Bei AquaRichtig geht man offenkundig davon aus, dass sich Erreger von Fischkrankheiten (insbesondere bei Aquarienfischen) endlos je besser vermehren, desto höher die Wassertemperatur ist. Hohe Wassertemperaturen> 28° C betrachtet man dabei als einen der wichtigsten begünstigenden Faktoren für Fischkrankheiten. Konkret äußert man sich zu Ichthyophthirius multifiliis und insbesondere Flavobacterium psychrophilum wie folgend:
„Die häufigsten Fischkrankheiten sind Ichthyophtirius multifiliis, die gefürchtete Weißpünktchenkrankheit und die Columnaris Krankeit, die oft fälschlicherweise für einen Pilz gehalten wird.[…]
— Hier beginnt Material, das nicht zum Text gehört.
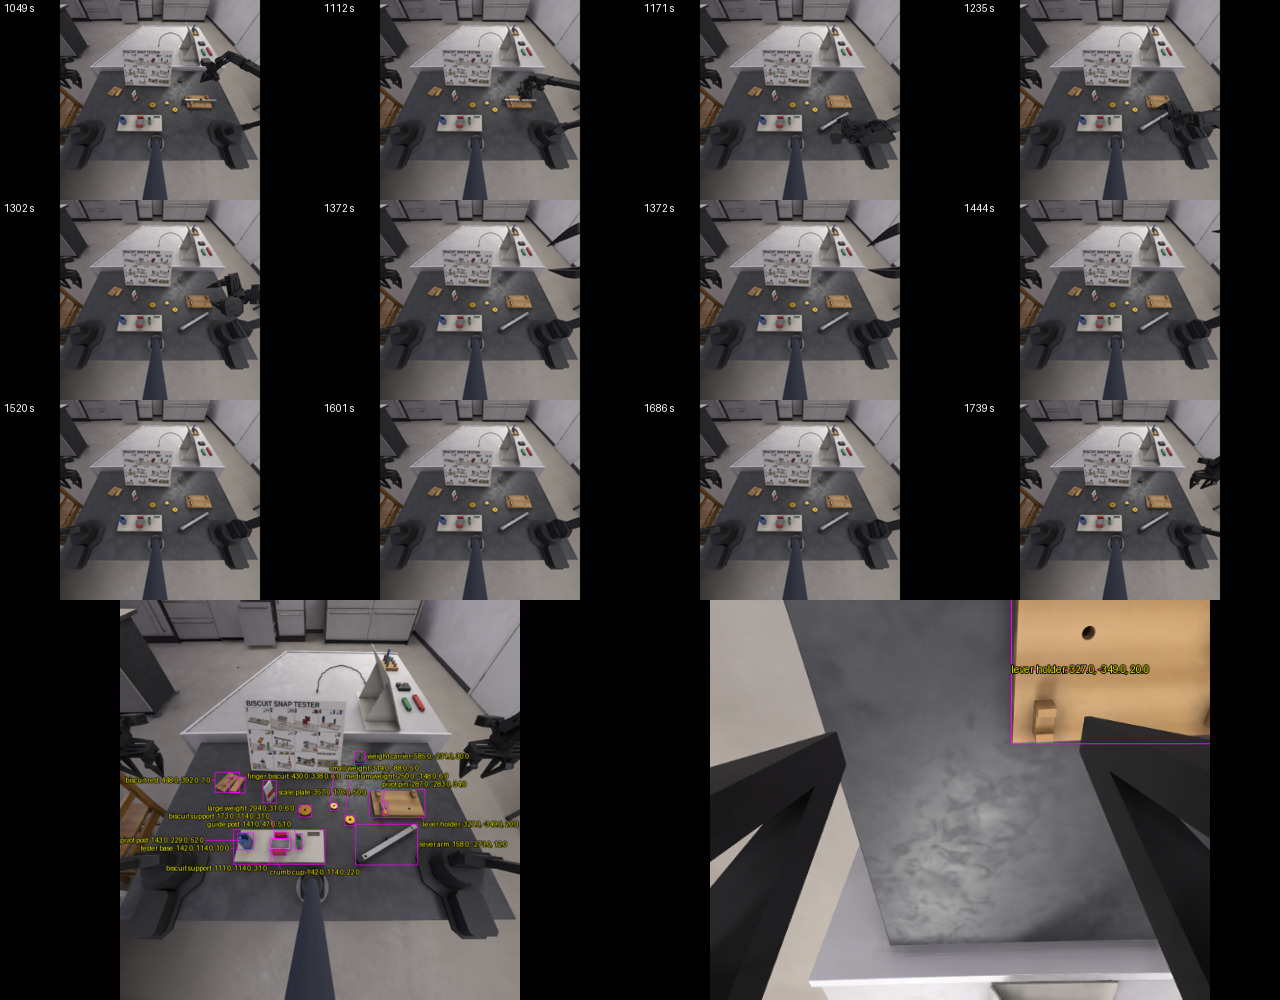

Je höher, desto besser für den Erreger und liest man dann Behandlungs-Ratschläge von Experten die Temperatur auf 33 oder gar 36 Grad zu erhöhen, dann kann man nur noch den Kopf schütteln. Dadurch vermehren sich die Erreger noch rascher, der Sauerstoff wird knapper und der Stoffwechsel kollabiert“.
Unberücksichtigt bleibt bei AquaRichtig dabei offenbar die grundsätzliche Tatsache, dass alle Organismen gegenüber dem Umweltfaktor Temperatur eine spezifische Toleranzkurve aufweisen. Es gibt also immer eine untere und eine obere Temperaturgrenze, zwischen denen ein Organismus überleben beziehungsweise sich vermehren kann. Das gilt insbesodnere für Organismen, deren Temperatur unmittlebar von der Umgebungstemperatur abhängt. Man muss nur einmal darüber nachdenken, wie Konservierung und Sterilisierung durch hohe Temperaturen funktionieren soll (vergl. Autoklavieren, Pasteurisierung), wenn sich Mikroorgaanismen endlos je besser vermehrten, desto höher die Temperatur steigt. Aber das hat man bei AquaRichtig wohl nicht bedacht oder schlicht nicht für erwähnenswert gehalten. Fischen gesteht man offenbar eine Temperaturobergrenze zu, während die Vermehrung von Erregern von Fisckrankheite ohne Obergrenze mit zunehmender Temperatur immer weiter zunimmt.
Das Konzept, dass hohe Temperaturen das Wachstum von Krankheitserregern verlangsamen, unterbindet oder sie völlig absterben lässt, scheint AquaRichtig völlig abzugehen. Bei Flavobacterium psychrophilum könnte bereits das Artepithet psychrophilum darauf hinweisen, dass die Art auf höhere Temperaturen nicht gut zu sprechen ist. Bisher sind mir keine Daten bekannt, die für Flavobacterium psychrophilum ein Wachstum > 25° C belegen. Für Flavobacterium columnare trifft das allerdings zu. Vielleicht hat man diese Art auch gemeint, aber davon hat AquaRichtig nie etwas gesagt. Nicht dass ich AquaRichtig wieder Niegesagtes unterstelle.
Auch beim Erreger der Weißpünktchenkranhkeit, Ichthyophthirius multifiliis ist eine Erhöhung der Wassertemperatur ein probates Mittel zur Behandlung. Je nachdem, wie weit die Temperatur angehoben wird, was unter anderem insbesondere von der Verträglichkeit für die betroffenenen Fischarten abhängt, wird zunächst der Lebenszyklus des Parasiten beschleunigt. Dadurch kann die Behandlungsdauer verkürzt werden. Ab etwa 30° C wird die Entwicklung der Ichthyo-Schwärmer unterbunden, sodass der Infektionszyklus unterbrochen wird.